SQL> col instance_name for a13
SQL> col failover_method for a15
SQL> col failed_over for a11
SQL> col failover_type for a10
SQL> col host_name for a26
SQL> l
1 select
2 instance_name,
3 host_name,
4 null as failover_type,
5 null as failover_method,
6 null as failed_over
7 from
8 v$instance
9 union
10 select
11 null,
12 null,
13 failover_type,
14 failover_method,
15 failed_over
16 from
17 v$session
18 where
19* username = 'SYSTEM'
SQL> /

INSTANCE_NAME HOST_NAME FAILOVER_T FAILOVER_METHOD FAILED_OVER
------------- -------------------------- ---------- --------------- -----------
orcl2 discus2.macdeoracle.jp
SELECT BASIC NO

SQL>
SQL> !
[oracle@discus1 ˜]$ srvctl status database -d orcl
Instance orcl1 is running on node discus1
Instance orcl2 is running on node discus2
[oracle@discus1 ˜]$ srvctl stop instance -d orcl -i orcl1 -o abort
[oracle@discus1 ˜]$ srvctl status database -d orcl
Instance orcl1 is not running on node discus1
Instance orcl2 is running on node discus2
[oracle@discus1 ˜]$ srvctl start instance -d orcl -i orcl1
[oracle@discus1 ˜]$ srvctl status database -d orcl
Instance orcl1 is running on node discus1
Instance orcl2 is running on node discus2
[oracle@discus1 ˜]$ srvctl stop instance -d orcl -i orcl2 -o abort
[oracle@discus1 ˜]$ srvctl status database -d orcl
Instance orcl1 is running on node discus1
Instance orcl2 is not running on node discus2
[oracle@discus1 ˜]$ exit
exit

SQL> /

INSTANCE_NAME HOST_NAME FAILOVER_T FAILOVER_METHOD FAILED_OVER
------------- -------------------------- ---------- --------------- -----------
orcl1 discus1.macdeoracle.jp
SELECT BASIC YES

SQL>


次回へつづく。



今日、Oracle RACを起動して、MacOSXのOracle Clientから接続した例や、更新系トランザクションのFAILOVERの例を作ろうと思っていたら、なんと、共有DISK(iSCSI)が起動しない。

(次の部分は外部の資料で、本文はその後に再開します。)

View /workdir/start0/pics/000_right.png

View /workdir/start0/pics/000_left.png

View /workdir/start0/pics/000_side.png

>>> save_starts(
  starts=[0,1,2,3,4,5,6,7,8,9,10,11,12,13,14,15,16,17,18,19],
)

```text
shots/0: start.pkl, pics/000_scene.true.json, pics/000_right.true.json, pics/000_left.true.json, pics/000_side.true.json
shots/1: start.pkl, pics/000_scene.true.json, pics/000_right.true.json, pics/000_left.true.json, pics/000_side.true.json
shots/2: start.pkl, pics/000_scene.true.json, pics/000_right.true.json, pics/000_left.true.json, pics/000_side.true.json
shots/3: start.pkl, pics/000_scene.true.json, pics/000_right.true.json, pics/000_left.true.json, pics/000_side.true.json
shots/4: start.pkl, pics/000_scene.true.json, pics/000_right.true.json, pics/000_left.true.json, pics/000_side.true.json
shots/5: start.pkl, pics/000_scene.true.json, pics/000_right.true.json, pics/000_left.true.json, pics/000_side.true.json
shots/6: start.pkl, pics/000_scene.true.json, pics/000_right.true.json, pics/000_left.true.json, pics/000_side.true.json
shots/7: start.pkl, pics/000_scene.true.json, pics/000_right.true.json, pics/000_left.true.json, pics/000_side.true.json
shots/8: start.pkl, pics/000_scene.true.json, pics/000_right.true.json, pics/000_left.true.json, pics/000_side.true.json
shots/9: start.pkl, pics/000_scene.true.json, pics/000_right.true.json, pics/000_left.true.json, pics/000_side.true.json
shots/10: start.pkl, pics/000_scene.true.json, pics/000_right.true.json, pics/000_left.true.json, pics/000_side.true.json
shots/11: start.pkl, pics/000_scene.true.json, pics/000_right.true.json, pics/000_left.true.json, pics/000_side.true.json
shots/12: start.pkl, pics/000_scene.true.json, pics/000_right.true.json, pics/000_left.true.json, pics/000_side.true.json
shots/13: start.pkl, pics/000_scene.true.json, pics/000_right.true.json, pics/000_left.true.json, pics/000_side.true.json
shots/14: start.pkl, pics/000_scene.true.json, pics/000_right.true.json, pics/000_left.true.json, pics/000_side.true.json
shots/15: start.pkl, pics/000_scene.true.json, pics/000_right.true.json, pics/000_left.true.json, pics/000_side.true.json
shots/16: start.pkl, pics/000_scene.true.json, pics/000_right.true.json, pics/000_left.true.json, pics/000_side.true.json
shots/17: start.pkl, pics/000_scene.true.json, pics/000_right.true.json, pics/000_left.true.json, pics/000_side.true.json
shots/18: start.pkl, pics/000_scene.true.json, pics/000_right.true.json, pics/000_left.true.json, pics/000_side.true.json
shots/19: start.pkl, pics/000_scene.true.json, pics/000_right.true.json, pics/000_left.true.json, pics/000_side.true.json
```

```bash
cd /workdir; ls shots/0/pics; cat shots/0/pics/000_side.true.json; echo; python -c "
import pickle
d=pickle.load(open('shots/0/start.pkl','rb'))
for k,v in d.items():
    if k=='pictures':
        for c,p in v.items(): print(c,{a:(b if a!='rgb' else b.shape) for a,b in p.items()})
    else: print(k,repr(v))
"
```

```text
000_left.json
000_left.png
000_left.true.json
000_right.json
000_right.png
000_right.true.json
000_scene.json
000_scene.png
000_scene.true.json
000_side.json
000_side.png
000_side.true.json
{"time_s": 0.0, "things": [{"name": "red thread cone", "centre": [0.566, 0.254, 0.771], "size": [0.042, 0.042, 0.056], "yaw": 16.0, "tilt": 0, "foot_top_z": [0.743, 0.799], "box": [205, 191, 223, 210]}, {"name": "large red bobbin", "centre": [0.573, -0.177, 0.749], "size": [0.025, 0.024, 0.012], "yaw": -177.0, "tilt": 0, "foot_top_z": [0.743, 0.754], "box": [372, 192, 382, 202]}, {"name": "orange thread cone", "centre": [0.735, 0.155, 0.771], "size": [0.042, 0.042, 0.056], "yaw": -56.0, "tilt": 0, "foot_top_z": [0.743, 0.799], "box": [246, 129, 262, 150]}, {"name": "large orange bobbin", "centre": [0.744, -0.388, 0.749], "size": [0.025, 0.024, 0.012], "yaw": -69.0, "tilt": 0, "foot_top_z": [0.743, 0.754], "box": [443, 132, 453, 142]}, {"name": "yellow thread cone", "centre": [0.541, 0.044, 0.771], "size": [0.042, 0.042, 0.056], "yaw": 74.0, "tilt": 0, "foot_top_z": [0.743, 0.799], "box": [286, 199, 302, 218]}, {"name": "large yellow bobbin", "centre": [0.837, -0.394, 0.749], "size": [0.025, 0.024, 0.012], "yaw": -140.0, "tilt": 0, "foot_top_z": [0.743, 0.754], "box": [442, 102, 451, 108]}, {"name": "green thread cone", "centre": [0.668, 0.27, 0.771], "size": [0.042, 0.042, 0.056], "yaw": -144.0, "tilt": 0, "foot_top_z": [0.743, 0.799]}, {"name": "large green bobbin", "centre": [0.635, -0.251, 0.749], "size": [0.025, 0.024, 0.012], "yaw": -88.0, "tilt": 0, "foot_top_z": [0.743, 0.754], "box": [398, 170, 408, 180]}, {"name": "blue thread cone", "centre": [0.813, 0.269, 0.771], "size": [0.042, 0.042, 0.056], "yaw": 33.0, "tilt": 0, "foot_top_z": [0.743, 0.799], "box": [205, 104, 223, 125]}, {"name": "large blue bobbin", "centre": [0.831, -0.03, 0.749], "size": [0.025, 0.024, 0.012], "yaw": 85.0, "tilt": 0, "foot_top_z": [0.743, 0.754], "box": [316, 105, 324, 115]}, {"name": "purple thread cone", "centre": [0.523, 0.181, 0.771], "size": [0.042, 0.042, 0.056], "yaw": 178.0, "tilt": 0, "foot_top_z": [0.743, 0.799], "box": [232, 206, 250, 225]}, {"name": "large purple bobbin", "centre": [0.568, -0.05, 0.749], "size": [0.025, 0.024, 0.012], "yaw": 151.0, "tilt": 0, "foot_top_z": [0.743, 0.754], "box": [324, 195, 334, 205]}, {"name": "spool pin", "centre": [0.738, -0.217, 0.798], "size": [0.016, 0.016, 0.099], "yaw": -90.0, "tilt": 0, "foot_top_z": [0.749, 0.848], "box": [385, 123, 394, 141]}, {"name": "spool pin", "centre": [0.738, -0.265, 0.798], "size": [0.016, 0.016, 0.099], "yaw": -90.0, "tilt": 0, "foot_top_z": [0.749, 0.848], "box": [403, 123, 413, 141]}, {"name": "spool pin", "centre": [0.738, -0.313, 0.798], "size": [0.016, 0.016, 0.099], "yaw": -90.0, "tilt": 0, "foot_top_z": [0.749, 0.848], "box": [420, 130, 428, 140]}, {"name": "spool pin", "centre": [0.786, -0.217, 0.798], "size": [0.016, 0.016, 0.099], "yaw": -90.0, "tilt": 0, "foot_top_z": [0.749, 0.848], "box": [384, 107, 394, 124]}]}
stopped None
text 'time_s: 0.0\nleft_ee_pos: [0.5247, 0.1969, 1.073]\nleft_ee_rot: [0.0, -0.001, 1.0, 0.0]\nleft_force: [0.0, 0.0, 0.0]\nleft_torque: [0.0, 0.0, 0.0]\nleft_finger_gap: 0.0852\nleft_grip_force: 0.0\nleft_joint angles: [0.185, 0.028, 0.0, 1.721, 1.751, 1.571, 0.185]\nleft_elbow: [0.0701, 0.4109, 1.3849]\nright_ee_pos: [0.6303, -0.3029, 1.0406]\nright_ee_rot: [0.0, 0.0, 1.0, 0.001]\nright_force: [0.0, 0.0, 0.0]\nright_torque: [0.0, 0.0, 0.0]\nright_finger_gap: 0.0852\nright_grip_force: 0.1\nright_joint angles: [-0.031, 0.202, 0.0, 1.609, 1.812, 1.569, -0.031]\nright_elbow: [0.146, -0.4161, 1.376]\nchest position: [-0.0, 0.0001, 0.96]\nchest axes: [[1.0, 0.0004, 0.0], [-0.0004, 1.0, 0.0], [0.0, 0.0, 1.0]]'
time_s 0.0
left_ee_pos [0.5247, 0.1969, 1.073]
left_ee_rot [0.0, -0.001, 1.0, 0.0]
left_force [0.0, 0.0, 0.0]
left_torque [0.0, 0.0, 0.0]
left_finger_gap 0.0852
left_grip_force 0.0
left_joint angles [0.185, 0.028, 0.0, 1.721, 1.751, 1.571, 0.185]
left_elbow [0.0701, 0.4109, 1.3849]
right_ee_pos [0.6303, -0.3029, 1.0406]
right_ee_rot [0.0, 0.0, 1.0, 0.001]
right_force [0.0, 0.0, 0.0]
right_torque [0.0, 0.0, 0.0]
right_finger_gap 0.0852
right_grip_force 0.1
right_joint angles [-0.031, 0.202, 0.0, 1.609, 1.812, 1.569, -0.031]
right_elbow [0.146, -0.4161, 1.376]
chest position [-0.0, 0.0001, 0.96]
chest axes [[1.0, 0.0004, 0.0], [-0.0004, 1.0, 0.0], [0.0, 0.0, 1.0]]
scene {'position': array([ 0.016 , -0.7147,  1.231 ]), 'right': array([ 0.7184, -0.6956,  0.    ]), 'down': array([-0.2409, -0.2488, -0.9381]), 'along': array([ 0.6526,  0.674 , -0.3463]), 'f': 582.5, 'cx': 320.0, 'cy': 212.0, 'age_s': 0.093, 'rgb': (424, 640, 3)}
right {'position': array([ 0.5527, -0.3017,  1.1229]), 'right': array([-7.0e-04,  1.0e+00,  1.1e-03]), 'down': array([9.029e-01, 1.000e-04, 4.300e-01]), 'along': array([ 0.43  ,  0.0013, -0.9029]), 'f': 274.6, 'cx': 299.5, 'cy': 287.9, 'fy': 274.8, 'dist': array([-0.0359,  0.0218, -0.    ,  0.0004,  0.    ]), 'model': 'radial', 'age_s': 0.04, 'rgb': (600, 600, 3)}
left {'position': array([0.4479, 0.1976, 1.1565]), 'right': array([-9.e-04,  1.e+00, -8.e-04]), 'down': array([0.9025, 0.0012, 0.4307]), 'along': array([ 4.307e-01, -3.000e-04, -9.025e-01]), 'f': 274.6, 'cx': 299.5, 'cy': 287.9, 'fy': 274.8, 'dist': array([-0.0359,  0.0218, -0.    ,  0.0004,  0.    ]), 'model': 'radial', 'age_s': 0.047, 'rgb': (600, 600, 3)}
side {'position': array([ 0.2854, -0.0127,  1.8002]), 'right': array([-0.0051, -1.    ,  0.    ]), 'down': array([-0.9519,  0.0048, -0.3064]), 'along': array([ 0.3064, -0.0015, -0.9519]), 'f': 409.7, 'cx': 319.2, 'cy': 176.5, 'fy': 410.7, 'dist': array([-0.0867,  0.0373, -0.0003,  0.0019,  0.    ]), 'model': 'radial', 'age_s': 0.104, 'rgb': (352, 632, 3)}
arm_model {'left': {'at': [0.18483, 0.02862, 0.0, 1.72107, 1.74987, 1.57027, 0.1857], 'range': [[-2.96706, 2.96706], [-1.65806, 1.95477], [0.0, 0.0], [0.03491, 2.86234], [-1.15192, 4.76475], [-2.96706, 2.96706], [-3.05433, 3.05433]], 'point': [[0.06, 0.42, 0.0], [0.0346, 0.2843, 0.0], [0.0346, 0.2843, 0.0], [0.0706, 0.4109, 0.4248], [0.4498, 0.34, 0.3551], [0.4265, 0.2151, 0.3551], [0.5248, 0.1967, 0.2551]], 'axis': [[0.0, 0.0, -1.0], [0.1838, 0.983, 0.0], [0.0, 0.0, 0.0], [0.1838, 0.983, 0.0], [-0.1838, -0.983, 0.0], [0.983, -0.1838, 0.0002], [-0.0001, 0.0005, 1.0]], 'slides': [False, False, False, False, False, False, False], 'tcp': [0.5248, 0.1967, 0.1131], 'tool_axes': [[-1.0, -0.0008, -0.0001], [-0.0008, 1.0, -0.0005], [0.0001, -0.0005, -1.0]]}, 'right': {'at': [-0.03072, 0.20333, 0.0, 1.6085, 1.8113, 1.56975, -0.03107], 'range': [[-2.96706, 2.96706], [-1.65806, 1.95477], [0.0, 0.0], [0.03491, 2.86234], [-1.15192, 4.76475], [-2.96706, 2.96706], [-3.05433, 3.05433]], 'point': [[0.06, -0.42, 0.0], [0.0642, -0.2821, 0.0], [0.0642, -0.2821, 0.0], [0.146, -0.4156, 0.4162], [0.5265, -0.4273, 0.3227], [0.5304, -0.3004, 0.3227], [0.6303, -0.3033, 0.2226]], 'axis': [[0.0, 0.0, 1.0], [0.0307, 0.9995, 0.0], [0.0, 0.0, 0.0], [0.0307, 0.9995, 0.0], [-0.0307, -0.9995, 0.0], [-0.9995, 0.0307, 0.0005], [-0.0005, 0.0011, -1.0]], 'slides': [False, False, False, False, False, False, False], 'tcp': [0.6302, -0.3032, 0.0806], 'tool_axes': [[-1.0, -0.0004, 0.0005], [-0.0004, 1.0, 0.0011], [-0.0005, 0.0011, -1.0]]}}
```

Openfilerの管理画面やコマンドで確認してみても、iscsi-target サービスの起動が失敗している。。。
ということで、10万円 De RACの次回投稿は、環境の回復後ということになってしまった。(いやはや、最悪は再構築か??? まぁ、そうなった場合でもたいした手間ではないのだが。。。。一度、やり直しているし。openfilerのiscsi-targetサービスが起動すれば全ては解決できることなので、もしかすると意外に簡単なことなのかもしれないが。。。) 

何はともあれ、続きは書くのでご安心を。